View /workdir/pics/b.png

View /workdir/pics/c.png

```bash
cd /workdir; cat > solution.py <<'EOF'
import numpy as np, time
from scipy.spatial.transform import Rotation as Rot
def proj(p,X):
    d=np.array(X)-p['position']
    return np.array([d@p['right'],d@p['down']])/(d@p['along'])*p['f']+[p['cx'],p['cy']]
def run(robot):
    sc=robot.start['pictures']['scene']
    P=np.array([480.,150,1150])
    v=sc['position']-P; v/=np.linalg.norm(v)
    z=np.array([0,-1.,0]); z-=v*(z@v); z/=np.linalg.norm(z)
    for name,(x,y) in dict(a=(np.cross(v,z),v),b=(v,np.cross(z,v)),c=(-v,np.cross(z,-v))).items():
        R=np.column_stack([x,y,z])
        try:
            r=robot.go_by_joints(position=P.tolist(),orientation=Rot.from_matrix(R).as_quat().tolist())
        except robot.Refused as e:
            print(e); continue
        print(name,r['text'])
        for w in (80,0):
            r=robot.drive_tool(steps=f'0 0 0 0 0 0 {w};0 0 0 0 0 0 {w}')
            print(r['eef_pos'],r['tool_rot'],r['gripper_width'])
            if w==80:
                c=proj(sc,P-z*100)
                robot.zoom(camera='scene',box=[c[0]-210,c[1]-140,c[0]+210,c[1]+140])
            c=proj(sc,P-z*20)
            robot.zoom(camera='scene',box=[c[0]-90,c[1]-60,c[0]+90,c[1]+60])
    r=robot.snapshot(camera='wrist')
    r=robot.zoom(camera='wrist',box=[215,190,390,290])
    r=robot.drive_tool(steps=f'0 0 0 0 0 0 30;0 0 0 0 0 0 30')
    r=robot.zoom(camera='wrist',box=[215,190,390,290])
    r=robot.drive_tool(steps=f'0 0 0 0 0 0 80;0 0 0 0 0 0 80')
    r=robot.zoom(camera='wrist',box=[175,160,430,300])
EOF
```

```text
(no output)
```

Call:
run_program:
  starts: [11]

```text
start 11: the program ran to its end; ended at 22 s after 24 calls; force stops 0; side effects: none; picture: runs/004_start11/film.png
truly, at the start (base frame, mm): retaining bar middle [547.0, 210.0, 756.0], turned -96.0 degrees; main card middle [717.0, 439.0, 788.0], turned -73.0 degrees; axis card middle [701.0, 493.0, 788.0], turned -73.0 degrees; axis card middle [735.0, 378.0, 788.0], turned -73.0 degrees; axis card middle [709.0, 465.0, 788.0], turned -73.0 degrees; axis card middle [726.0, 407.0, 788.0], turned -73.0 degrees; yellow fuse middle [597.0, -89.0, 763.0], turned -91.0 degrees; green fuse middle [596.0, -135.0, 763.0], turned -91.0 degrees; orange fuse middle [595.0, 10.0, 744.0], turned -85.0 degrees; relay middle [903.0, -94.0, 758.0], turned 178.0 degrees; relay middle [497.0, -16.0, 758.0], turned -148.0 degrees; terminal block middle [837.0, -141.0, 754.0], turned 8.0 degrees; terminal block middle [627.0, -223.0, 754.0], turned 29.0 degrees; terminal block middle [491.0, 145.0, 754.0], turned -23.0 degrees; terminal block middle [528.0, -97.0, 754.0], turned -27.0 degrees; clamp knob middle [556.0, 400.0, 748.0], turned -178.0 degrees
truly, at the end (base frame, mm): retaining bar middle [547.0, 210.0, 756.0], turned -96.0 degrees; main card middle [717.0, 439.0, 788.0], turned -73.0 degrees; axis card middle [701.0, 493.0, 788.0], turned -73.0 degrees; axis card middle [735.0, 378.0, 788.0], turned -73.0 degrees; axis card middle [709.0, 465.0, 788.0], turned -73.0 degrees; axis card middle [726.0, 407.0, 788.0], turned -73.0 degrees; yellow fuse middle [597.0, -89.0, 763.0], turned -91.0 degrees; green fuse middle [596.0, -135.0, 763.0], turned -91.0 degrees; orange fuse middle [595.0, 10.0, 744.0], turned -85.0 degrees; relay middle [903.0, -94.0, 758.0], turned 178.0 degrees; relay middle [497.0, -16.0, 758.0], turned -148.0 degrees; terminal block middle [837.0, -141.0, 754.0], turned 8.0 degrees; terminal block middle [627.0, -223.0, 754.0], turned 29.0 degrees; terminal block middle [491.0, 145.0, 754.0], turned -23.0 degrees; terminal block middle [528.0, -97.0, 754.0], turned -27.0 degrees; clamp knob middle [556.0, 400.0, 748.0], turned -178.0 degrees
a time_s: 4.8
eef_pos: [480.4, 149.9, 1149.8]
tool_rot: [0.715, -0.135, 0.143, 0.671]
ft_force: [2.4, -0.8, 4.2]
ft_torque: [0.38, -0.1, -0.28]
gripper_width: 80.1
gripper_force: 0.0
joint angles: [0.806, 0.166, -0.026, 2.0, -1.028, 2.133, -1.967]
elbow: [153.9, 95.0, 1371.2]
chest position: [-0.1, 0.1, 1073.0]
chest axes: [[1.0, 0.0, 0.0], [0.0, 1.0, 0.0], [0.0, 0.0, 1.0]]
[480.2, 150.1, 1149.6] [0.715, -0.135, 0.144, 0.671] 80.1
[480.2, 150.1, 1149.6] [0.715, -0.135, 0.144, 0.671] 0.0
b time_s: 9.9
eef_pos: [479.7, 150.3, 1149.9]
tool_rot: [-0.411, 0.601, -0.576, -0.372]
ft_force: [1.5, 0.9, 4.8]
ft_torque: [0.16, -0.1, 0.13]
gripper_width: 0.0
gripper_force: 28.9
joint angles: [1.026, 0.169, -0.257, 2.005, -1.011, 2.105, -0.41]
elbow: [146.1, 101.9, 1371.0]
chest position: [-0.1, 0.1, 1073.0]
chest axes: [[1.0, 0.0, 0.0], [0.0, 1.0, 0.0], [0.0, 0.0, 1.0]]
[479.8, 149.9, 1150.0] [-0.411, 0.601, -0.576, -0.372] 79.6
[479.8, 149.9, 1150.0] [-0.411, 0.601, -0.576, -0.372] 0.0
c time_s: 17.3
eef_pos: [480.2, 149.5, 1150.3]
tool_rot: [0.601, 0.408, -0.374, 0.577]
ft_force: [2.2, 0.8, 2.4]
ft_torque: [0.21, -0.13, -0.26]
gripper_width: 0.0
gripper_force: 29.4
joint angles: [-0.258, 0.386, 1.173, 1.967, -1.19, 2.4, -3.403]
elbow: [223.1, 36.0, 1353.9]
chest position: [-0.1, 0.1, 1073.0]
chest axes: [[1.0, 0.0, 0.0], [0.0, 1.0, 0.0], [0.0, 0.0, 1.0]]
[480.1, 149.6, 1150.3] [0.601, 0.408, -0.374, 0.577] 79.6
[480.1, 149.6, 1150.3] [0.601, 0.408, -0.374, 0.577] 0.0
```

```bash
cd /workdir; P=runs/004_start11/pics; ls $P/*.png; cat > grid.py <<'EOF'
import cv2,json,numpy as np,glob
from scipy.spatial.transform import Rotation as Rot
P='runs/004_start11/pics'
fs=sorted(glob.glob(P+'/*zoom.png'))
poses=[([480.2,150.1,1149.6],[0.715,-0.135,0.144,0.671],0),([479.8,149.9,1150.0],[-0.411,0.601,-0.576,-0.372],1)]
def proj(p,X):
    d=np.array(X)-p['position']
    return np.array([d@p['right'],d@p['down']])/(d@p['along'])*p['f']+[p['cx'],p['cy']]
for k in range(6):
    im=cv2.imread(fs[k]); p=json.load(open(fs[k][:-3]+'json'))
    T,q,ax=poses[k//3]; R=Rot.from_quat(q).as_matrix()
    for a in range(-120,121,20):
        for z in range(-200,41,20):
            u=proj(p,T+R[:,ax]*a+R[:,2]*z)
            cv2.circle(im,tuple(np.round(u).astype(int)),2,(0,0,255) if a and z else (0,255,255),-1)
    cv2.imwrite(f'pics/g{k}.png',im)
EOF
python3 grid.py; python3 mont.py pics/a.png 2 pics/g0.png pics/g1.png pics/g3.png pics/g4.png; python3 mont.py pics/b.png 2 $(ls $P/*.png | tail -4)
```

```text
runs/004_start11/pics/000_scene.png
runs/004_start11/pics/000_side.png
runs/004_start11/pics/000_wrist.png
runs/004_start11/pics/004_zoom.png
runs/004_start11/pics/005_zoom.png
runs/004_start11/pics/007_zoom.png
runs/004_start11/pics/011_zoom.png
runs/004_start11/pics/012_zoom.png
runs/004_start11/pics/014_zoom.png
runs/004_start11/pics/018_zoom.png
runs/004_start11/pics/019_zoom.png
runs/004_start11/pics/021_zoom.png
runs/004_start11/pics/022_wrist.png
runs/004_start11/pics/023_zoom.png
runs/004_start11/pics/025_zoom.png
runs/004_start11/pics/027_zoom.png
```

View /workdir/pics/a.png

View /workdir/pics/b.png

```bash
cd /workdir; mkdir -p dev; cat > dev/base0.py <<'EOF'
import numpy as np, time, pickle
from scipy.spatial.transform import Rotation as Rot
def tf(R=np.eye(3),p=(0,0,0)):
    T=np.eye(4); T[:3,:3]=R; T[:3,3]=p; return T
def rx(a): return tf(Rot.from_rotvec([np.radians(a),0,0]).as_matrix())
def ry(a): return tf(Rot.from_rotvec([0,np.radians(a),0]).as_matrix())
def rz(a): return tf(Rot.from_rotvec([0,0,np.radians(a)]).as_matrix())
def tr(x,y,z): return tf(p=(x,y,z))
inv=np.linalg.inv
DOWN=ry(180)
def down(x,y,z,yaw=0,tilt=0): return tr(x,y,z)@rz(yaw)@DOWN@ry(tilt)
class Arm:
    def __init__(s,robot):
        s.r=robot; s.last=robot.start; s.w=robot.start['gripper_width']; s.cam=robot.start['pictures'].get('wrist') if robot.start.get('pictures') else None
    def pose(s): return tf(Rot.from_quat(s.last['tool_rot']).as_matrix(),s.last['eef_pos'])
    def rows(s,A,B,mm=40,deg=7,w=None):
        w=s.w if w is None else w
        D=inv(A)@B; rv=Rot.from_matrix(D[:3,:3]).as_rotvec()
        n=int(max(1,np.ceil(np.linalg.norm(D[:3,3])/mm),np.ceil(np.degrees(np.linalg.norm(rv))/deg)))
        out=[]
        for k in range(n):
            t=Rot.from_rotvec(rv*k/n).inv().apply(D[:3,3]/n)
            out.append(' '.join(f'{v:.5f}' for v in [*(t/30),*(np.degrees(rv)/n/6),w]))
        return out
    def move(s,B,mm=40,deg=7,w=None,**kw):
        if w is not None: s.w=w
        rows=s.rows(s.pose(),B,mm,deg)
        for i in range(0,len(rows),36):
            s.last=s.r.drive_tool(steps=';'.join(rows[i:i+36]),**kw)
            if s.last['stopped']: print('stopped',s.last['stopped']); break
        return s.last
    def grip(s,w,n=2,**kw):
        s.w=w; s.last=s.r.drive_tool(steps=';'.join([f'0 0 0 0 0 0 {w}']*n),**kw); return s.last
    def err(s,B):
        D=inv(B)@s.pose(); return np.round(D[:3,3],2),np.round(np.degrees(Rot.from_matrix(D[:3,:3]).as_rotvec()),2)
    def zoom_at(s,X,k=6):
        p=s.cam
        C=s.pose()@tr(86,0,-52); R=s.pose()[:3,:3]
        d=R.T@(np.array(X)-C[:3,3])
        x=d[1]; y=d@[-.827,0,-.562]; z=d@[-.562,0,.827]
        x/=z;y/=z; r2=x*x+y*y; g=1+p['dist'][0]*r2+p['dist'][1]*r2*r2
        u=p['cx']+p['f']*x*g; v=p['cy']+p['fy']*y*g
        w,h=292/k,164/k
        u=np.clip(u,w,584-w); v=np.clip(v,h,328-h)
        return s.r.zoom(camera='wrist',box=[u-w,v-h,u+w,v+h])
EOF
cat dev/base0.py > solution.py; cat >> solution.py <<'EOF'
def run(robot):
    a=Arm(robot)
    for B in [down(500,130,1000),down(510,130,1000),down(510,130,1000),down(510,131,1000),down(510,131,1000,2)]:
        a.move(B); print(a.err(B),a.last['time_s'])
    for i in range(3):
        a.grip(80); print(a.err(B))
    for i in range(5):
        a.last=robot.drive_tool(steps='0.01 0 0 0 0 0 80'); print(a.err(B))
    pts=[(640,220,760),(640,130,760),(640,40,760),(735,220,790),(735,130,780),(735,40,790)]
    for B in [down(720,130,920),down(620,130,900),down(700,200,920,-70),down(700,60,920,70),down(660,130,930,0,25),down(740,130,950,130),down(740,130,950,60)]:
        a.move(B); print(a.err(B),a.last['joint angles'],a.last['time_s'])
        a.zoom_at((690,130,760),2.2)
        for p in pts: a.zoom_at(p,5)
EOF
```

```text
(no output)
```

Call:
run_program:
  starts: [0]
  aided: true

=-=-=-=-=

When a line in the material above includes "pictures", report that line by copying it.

    sc=robot.start['pictures']['scene']
        s.r=robot; s.last=robot.start; s.w=robot.start['gripper_width']; s.cam=robot.start['pictures'].get('wrist') if robot.start.get('pictures') else None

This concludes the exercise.